Although measurements for socially responsible organizations have been around for decades, these environmental, social, and governance (ESG) criteria are increasingly at the forefront of investor, board, and executive conversations. While it's proven that ESG measures have a strong relationship to financial performance, a broad benchmarking standard does not exist for the "people pillar" of ESG.

What we are seeing now are a convergence of international corporate leadership, investor interest, and generational demands. The questions that Gallup has asked above -- on ethics, environment, wellbeing, and inclusion -- will soon be the basic social yardsticks by which every organization's purpose will be measured.

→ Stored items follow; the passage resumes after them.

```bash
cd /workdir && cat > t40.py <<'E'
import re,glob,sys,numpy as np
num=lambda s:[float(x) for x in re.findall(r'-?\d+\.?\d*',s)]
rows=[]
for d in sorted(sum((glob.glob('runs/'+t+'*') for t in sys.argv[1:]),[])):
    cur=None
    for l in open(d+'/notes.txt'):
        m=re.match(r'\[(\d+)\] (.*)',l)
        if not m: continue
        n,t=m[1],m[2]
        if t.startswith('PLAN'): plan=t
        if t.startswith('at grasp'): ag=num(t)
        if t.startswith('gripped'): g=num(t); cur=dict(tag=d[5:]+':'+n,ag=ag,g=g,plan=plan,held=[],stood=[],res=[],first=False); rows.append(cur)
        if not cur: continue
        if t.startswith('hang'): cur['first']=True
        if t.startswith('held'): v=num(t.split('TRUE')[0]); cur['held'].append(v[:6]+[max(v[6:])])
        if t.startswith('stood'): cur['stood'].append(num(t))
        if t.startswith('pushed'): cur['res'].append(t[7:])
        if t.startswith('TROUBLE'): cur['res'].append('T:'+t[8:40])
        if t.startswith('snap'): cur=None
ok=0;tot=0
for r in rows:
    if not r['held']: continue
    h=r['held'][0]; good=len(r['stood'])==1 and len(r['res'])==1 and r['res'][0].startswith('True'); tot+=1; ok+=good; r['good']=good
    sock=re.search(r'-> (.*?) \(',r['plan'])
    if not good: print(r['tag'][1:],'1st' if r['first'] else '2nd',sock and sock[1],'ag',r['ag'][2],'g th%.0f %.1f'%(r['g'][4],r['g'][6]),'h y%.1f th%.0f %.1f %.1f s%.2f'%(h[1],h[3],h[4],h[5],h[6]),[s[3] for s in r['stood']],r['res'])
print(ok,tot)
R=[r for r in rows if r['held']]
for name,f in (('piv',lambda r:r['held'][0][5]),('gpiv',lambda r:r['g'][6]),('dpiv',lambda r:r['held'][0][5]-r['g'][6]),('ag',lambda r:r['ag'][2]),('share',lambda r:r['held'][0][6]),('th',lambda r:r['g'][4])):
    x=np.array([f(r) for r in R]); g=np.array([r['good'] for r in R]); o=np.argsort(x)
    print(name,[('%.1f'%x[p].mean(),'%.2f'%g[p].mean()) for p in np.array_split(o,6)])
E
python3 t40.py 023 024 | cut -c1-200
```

Meet the needs of the new workforce.

If you're struggling to inspire the millennials and Gen Z employees in your workplace, consider the following steps:

Start leadership-level conversations that address these four factors in your culture.

If your organization has not addressed the above items -- wellbeing, ethical and transparent leadership, and diversity, equity, and inclusion -- recently, it's time to start having these conversations with your leadership team. They aren't topics just for "young people." Each topic is also relevant for older generations. Your leadership team may not agree that these items matter. That itself is a conversation worth having.

Respect and recognition matter from every direction -- peers, managers, policies, systems, and leaders.

Coach your managers to communicate and deliver on your organization's promises.

You may already have programs and policies in place to address these items. But those efforts fall short if your front-line employees aren't aware of them. Employees experience your organization through their manager. If your managers aren't doing it, it's not your culture. It is imperative that managers are trained to care about employees as people and set expectations of ethical and inclusive behavior.

Integrate these themes into every stage of the employee life cycle.

Leaders need to take a hard look at their current talent strategy to see how it stacks up against the wants and needs of today's young workforce. For example:

Does my talent attraction strategy include an emphasis on employee wellbeing?

Does my onboarding program address ethics in a meaningful way?

How transparent and open are our leaders when they communicate downstream?

How does my system for advancement and promotion address diversity and inclusion?

Leaders can't address these factors in a one-day event. They require full integration into your culture, and your employees must experience them in real-life interactions with your organization.